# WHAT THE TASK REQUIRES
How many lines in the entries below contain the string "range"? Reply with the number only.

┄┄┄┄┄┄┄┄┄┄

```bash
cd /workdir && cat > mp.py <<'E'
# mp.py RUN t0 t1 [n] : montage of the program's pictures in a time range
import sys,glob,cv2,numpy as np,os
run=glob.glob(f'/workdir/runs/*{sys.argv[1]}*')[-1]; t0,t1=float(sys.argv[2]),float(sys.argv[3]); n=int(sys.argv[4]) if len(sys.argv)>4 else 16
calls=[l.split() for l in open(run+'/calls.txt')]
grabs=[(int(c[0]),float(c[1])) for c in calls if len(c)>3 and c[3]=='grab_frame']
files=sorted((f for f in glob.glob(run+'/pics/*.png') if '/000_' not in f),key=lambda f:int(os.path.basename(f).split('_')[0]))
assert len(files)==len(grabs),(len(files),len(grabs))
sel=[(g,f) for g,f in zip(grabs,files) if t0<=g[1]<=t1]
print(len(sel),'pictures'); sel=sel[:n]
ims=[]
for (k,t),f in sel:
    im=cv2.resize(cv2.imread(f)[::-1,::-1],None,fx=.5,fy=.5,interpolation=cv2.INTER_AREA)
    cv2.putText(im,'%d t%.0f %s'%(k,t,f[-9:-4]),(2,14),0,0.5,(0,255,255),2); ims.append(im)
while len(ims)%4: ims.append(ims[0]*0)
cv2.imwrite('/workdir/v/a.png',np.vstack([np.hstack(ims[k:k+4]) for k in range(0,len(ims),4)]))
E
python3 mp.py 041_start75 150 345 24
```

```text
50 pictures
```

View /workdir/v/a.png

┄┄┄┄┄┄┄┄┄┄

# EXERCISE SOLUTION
2